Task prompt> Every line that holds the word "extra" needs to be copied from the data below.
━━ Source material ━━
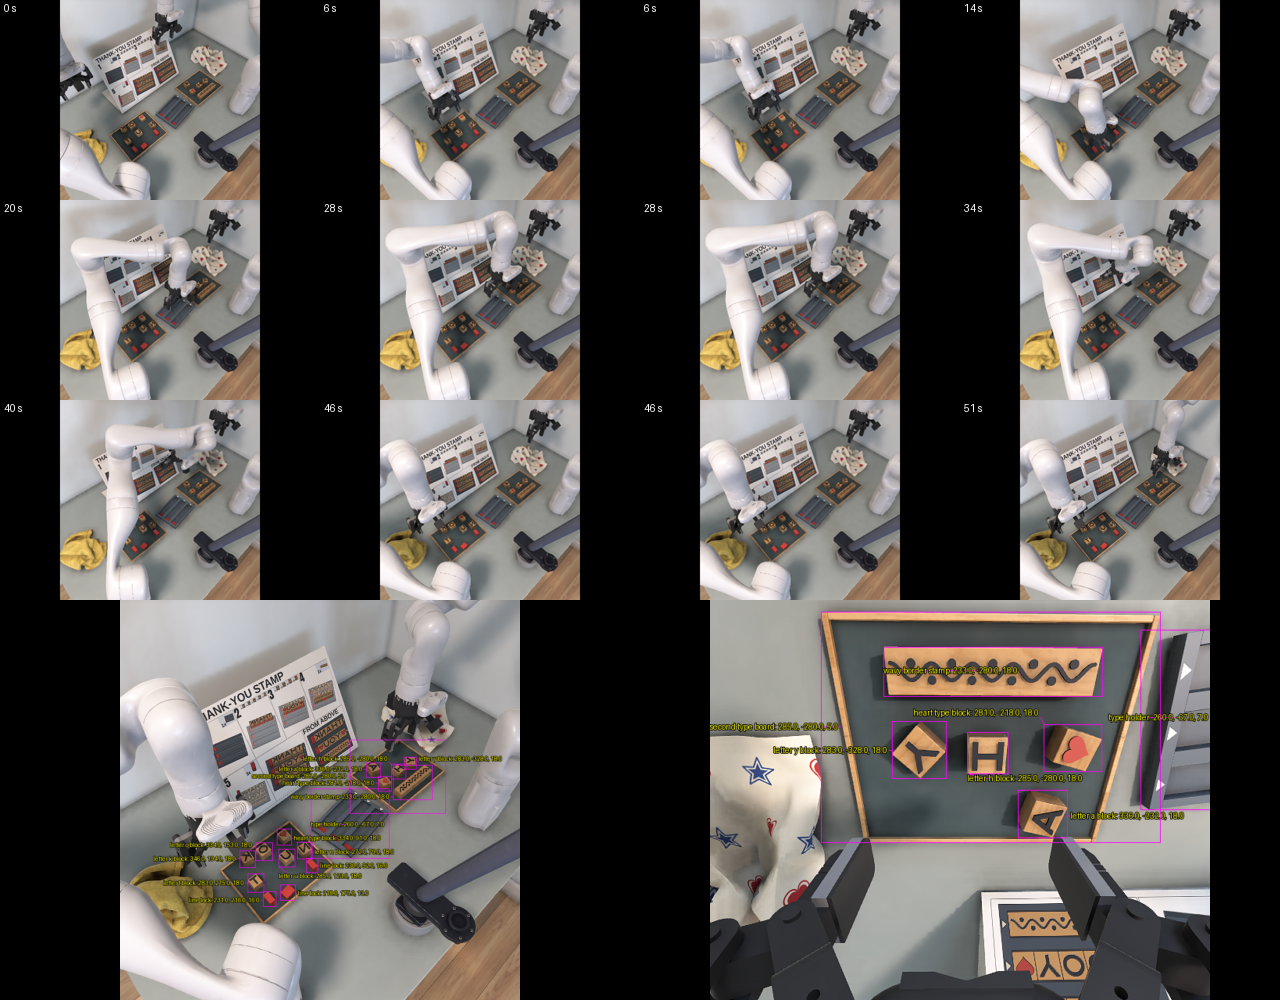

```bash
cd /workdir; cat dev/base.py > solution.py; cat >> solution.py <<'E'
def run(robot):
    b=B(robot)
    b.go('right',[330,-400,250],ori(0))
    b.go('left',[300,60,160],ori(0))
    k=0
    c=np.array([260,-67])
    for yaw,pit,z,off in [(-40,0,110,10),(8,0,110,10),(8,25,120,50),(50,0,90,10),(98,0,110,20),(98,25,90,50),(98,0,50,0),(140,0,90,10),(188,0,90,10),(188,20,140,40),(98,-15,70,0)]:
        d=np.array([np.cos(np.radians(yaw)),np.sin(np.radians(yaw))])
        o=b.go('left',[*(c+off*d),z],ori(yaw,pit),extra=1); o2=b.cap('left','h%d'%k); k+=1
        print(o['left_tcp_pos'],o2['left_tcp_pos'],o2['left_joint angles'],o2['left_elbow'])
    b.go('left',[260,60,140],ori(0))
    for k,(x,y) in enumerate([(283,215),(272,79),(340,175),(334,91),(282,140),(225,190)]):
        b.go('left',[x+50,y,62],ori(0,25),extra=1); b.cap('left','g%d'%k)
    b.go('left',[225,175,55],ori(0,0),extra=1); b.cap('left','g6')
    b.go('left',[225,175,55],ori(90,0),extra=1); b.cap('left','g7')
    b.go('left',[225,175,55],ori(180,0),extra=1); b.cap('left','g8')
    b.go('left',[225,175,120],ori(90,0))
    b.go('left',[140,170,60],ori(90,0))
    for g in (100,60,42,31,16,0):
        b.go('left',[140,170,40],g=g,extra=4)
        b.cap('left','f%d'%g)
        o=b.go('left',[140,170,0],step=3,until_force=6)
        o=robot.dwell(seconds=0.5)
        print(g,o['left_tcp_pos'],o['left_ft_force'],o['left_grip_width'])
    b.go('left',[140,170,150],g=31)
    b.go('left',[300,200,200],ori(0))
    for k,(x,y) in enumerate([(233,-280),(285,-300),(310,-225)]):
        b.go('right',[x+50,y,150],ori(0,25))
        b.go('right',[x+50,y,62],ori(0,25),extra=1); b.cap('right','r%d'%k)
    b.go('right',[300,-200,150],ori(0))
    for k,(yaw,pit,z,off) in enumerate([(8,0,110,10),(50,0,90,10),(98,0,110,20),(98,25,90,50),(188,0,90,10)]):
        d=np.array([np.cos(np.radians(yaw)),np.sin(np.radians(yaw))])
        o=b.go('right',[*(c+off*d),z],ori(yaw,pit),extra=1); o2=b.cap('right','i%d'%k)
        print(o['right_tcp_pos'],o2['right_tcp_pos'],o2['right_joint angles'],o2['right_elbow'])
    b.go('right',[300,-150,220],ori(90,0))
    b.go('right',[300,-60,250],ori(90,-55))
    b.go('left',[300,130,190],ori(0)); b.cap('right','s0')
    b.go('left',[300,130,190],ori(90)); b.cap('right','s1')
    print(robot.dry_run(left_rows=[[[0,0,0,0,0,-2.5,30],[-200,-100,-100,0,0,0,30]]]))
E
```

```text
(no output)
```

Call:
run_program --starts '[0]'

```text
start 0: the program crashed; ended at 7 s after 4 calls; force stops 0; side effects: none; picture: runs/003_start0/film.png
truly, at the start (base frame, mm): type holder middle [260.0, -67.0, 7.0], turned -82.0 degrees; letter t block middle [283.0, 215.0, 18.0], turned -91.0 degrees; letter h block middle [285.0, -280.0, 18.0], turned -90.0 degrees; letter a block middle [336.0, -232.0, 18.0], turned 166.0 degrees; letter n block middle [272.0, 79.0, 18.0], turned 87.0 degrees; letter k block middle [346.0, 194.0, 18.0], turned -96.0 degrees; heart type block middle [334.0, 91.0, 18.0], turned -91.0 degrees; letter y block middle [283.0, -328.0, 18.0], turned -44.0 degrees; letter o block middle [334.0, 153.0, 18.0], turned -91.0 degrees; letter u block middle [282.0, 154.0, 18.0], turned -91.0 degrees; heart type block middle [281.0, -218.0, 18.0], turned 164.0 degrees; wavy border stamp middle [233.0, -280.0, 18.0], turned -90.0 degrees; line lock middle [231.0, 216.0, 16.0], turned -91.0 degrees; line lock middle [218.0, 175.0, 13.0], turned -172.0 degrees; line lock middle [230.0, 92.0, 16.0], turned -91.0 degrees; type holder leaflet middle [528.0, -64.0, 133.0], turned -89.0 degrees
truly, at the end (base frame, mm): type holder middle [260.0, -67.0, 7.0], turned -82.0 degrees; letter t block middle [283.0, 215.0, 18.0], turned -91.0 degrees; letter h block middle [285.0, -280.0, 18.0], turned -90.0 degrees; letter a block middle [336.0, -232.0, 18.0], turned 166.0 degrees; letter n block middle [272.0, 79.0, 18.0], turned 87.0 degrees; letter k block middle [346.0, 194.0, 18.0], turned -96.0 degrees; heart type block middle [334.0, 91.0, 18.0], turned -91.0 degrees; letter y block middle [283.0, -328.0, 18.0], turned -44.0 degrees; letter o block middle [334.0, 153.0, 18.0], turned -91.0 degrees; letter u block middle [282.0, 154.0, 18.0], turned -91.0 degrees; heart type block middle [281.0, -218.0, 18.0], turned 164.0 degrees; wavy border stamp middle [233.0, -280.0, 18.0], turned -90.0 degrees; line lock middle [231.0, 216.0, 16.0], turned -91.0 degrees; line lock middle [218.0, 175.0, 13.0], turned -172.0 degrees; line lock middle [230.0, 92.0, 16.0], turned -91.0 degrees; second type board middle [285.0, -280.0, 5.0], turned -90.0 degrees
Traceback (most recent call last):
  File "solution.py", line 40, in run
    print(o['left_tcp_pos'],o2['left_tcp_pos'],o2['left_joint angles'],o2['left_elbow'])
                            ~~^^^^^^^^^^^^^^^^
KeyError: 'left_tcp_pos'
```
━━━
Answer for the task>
        o=b.go('left',[*(c+off*d),z],ori(yaw,pit),extra=1); o2=b.cap('left','h%d'%k); k+=1
        b.go('left',[x+50,y,62],ori(0,25),extra=1); b.cap('left','g%d'%k)
    b.go('left',[225,175,55],ori(0,0),extra=1); b.cap('left','g6')
    b.go('left',[225,175,55],ori(90,0),extra=1); b.cap('left','g7')
    b.go('left',[225,175,55],ori(180,0),extra=1); b.cap('left','g8')
        b.go('left',[140,170,40],g=g,extra=4)
        b.go('right',[x+50,y,62],ori(0,25),extra=1); b.cap('right','r%d'%k)
        o=b.go('right',[*(c+off*d),z],ori(yaw,pit),extra=1); o2=b.cap('right','i%d'%k)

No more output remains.